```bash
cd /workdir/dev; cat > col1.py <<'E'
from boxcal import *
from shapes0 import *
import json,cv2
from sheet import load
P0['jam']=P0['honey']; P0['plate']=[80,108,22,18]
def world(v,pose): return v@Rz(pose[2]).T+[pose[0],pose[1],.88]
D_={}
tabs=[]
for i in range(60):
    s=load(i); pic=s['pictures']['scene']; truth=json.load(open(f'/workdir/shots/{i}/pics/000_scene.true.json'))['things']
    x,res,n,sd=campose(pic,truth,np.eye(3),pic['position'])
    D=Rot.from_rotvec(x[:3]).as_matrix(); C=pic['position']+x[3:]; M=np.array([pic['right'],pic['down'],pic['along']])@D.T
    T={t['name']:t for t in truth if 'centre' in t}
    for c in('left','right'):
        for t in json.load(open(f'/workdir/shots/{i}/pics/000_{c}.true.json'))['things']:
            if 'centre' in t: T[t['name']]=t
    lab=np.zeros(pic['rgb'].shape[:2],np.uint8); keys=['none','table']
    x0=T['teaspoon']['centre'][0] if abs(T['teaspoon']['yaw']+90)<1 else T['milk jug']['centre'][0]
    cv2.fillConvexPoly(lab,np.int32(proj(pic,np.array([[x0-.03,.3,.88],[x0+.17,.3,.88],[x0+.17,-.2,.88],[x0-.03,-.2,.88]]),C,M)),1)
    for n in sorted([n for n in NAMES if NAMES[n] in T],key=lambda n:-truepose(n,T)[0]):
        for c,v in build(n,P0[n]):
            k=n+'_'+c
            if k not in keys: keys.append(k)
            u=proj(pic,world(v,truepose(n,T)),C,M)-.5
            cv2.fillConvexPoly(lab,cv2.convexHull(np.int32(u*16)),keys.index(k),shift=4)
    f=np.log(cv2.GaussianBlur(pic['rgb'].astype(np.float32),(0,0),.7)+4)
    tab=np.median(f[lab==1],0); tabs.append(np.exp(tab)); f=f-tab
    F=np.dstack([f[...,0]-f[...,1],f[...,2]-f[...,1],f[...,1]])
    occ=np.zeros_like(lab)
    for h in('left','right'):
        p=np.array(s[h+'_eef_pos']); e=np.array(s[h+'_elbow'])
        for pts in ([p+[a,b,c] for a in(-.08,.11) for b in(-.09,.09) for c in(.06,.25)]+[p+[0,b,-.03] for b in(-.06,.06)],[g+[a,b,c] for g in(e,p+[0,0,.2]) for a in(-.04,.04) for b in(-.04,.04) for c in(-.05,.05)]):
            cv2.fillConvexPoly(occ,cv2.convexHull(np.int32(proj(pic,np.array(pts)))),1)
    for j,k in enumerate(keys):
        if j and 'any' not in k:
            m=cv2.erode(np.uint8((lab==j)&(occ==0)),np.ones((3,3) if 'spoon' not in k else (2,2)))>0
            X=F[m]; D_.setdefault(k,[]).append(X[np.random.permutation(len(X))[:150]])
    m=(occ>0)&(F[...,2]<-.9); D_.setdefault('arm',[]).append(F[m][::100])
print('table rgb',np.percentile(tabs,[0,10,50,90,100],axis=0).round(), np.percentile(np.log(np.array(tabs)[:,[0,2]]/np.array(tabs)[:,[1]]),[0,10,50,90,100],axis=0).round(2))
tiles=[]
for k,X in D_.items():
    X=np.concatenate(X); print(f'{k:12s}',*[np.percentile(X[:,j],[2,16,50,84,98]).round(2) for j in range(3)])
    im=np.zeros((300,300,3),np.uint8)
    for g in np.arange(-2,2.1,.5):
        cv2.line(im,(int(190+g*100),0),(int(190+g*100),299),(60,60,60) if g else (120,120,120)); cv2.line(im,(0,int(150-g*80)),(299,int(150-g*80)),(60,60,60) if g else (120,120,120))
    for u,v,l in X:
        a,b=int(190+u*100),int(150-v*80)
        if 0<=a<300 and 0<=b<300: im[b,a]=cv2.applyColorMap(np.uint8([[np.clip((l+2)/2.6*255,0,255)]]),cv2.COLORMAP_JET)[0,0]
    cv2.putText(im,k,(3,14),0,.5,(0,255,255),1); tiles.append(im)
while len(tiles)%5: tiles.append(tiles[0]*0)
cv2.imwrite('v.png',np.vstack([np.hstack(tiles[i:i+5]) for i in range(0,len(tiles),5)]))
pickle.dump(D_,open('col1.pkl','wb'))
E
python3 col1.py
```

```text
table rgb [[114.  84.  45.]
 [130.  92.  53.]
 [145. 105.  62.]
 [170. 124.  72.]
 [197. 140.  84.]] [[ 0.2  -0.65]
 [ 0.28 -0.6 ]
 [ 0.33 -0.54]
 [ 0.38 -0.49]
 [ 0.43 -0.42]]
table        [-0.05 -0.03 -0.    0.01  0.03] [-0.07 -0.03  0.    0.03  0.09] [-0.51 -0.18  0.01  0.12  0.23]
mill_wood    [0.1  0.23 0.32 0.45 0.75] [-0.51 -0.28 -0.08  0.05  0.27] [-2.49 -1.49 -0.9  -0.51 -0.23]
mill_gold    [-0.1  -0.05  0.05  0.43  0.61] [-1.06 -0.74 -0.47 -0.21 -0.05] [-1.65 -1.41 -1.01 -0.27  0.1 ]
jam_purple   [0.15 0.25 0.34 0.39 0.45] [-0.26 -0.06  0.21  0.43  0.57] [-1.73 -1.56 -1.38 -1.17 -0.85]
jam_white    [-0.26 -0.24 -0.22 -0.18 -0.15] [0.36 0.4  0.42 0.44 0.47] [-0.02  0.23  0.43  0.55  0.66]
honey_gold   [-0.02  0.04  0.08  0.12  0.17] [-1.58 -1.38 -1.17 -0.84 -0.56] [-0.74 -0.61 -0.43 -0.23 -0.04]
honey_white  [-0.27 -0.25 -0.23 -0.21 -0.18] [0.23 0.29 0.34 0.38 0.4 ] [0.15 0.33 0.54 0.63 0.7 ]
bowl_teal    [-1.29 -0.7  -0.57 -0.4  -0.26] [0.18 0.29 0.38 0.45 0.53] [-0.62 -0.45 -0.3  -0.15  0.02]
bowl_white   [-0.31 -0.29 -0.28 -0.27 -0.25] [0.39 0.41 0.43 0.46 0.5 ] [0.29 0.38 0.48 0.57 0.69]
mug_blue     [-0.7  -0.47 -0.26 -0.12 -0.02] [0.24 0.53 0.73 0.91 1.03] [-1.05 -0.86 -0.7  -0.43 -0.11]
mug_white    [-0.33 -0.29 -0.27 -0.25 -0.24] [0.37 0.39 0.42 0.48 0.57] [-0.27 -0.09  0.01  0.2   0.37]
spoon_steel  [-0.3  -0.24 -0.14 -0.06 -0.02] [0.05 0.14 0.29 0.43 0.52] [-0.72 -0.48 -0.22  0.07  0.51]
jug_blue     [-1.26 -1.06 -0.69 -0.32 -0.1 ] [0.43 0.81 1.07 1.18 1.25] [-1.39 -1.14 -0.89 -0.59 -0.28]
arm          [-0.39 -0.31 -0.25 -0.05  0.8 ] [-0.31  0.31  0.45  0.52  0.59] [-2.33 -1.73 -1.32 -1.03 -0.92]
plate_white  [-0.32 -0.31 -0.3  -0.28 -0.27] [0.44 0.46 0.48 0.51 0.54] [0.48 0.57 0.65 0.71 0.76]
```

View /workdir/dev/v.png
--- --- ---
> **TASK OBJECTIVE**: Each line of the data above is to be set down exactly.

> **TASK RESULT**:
```bash
cd /workdir/dev; cat > col1.py <<'E'
from boxcal import *
from shapes0 import *
import json,cv2
from sheet import load
P0['jam']=P0['honey']; P0['plate']=[80,108,22,18]
def world(v,pose): return v@Rz(pose[2]).T+[pose[0],pose[1],.88]
D_={}
tabs=[]
for i in range(60):
    s=load(i); pic=s['pictures']['scene']; truth=json.load(open(f'/workdir/shots/{i}/pics/000_scene.true.json'))['things']
    x,res,n,sd=campose(pic,truth,np.eye(3),pic['position'])
    D=Rot.from_rotvec(x[:3]).as_matrix(); C=pic['position']+x[3:]; M=np.array([pic['right'],pic['down'],pic['along']])@D.T
    T={t['name']:t for t in truth if 'centre' in t}
    for c in('left','right'):
        for t in json.load(open(f'/workdir/shots/{i}/pics/000_{c}.true.json'))['things']:
            if 'centre' in t: T[t['name']]=t
    lab=np.zeros(pic['rgb'].shape[:2],np.uint8); keys=['none','table']
    x0=T['teaspoon']['centre'][0] if abs(T['teaspoon']['yaw']+90)<1 else T['milk jug']['centre'][0]
    cv2.fillConvexPoly(lab,np.int32(proj(pic,np.array([[x0-.03,.3,.88],[x0+.17,.3,.88],[x0+.17,-.2,.88],[x0-.03,-.2,.88]]),C,M)),1)
    for n in sorted([n for n in NAMES if NAMES[n] in T],key=lambda n:-truepose(n,T)[0]):
        for c,v in build(n,P0[n]):
            k=n+'_'+c
            if k not in keys: keys.append(k)
            u=proj(pic,world(v,truepose(n,T)),C,M)-.5
            cv2.fillConvexPoly(lab,cv2.convexHull(np.int32(u*16)),keys.index(k),shift=4)
    f=np.log(cv2.GaussianBlur(pic['rgb'].astype(np.float32),(0,0),.7)+4)
    tab=np.median(f[lab==1],0); tabs.append(np.exp(tab)); f=f-tab
    F=np.dstack([f[...,0]-f[...,1],f[...,2]-f[...,1],f[...,1]])
    occ=np.zeros_like(lab)
    for h in('left','right'):
        p=np.array(s[h+'_eef_pos']); e=np.array(s[h+'_elbow'])
        for pts in ([p+[a,b,c] for a in(-.08,.11) for b in(-.09,.09) for c in(.06,.25)]+[p+[0,b,-.03] for b in(-.06,.06)],[g+[a,b,c] for g in(e,p+[0,0,.2]) for a in(-.04,.04) for b in(-.04,.04) for c in(-.05,.05)]):
            cv2.fillConvexPoly(occ,cv2.convexHull(np.int32(proj(pic,np.array(pts)))),1)
    for j,k in enumerate(keys):
        if j and 'any' not in k:
            m=cv2.erode(np.uint8((lab==j)&(occ==0)),np.ones((3,3) if 'spoon' not in k else (2,2)))>0
            X=F[m]; D_.setdefault(k,[]).append(X[np.random.permutation(len(X))[:150]])
    m=(occ>0)&(F[...,2]<-.9); D_.setdefault('arm',[]).append(F[m][::100])
print('table rgb',np.percentile(tabs,[0,10,50,90,100],axis=0).round(), np.percentile(np.log(np.array(tabs)[:,[0,2]]/np.array(tabs)[:,[1]]),[0,10,50,90,100],axis=0).round(2))
tiles=[]
for k,X in D_.items():
    X=np.concatenate(X); print(f'{k:12s}',*[np.percentile(X[:,j],[2,16,50,84,98]).round(2) for j in range(3)])
    im=np.zeros((300,300,3),np.uint8)
    for g in np.arange(-2,2.1,.5):
        cv2.line(im,(int(190+g*100),0),(int(190+g*100),299),(60,60,60) if g else (120,120,120)); cv2.line(im,(0,int(150-g*80)),(299,int(150-g*80)),(60,60,60) if g else (120,120,120))
    for u,v,l in X:
        a,b=int(190+u*100),int(150-v*80)
        if 0<=a<300 and 0<=b<300: im[b,a]=cv2.applyColorMap(np.uint8([[np.clip((l+2)/2.6*255,0,255)]]),cv2.COLORMAP_JET)[0,0]
    cv2.putText(im,k,(3,14),0,.5,(0,255,255),1); tiles.append(im)
while len(tiles)%5: tiles.append(tiles[0]*0)
cv2.imwrite('v.png',np.vstack([np.hstack(tiles[i:i+5]) for i in range(0,len(tiles),5)]))
pickle.dump(D_,open('col1.pkl','wb'))
E
python3 col1.py
```

```text
table rgb [[114.  84.  45.]
 [130.  92.  53.]
 [145. 105.  62.]
 [170. 124.  72.]
 [197. 140.  84.]] [[ 0.2  -0.65]
 [ 0.28 -0.6 ]
 [ 0.33 -0.54]
 [ 0.38 -0.49]
 [ 0.43 -0.42]]
table        [-0.05 -0.03 -0.    0.01  0.03] [-0.07 -0.03  0.    0.03  0.09] [-0.51 -0.18  0.01  0.12  0.23]
mill_wood    [0.1  0.23 0.32 0.45 0.75] [-0.51 -0.28 -0.08  0.05  0.27] [-2.49 -1.49 -0.9  -0.51 -0.23]
mill_gold    [-0.1  -0.05  0.05  0.43  0.61] [-1.06 -0.74 -0.47 -0.21 -0.05] [-1.65 -1.41 -1.01 -0.27  0.1 ]
jam_purple   [0.15 0.25 0.34 0.39 0.45] [-0.26 -0.06  0.21  0.43  0.57] [-1.73 -1.56 -1.38 -1.17 -0.85]
jam_white    [-0.26 -0.24 -0.22 -0.18 -0.15] [0.36 0.4  0.42 0.44 0.47] [-0.02  0.23  0.43  0.55  0.66]
honey_gold   [-0.02  0.04  0.08  0.12  0.17] [-1.58 -1.38 -1.17 -0.84 -0.56] [-0.74 -0.61 -0.43 -0.23 -0.04]
honey_white  [-0.27 -0.25 -0.23 -0.21 -0.18] [0.23 0.29 0.34 0.38 0.4 ] [0.15 0.33 0.54 0.63 0.7 ]
bowl_teal    [-1.29 -0.7  -0.57 -0.4  -0.26] [0.18 0.29 0.38 0.45 0.53] [-0.62 -0.45 -0.3  -0.15  0.02]
bowl_white   [-0.31 -0.29 -0.28 -0.27 -0.25] [0.39 0.41 0.43 0.46 0.5 ] [0.29 0.38 0.48 0.57 0.69]
mug_blue     [-0.7  -0.47 -0.26 -0.12 -0.02] [0.24 0.53 0.73 0.91 1.03] [-1.05 -0.86 -0.7  -0.43 -0.11]
mug_white    [-0.33 -0.29 -0.27 -0.25 -0.24] [0.37 0.39 0.42 0.48 0.57] [-0.27 -0.09  0.01  0.2   0.37]
spoon_steel  [-0.3  -0.24 -0.14 -0.06 -0.02] [0.05 0.14 0.29 0.43 0.52] [-0.72 -0.48 -0.22  0.07  0.51]
jug_blue     [-1.26 -1.06 -0.69 -0.32 -0.1 ] [0.43 0.81 1.07 1.18 1.25] [-1.39 -1.14 -0.89 -0.59 -0.28]
arm          [-0.39 -0.31 -0.25 -0.05  0.8 ] [-0.31  0.31  0.45  0.52  0.59] [-2.33 -1.73 -1.32 -1.03 -0.92]
plate_white  [-0.32 -0.31 -0.3  -0.28 -0.27] [0.44 0.46 0.48 0.51 0.54] [0.48 0.57 0.65 0.71 0.76]
```

View /workdir/dev/v.png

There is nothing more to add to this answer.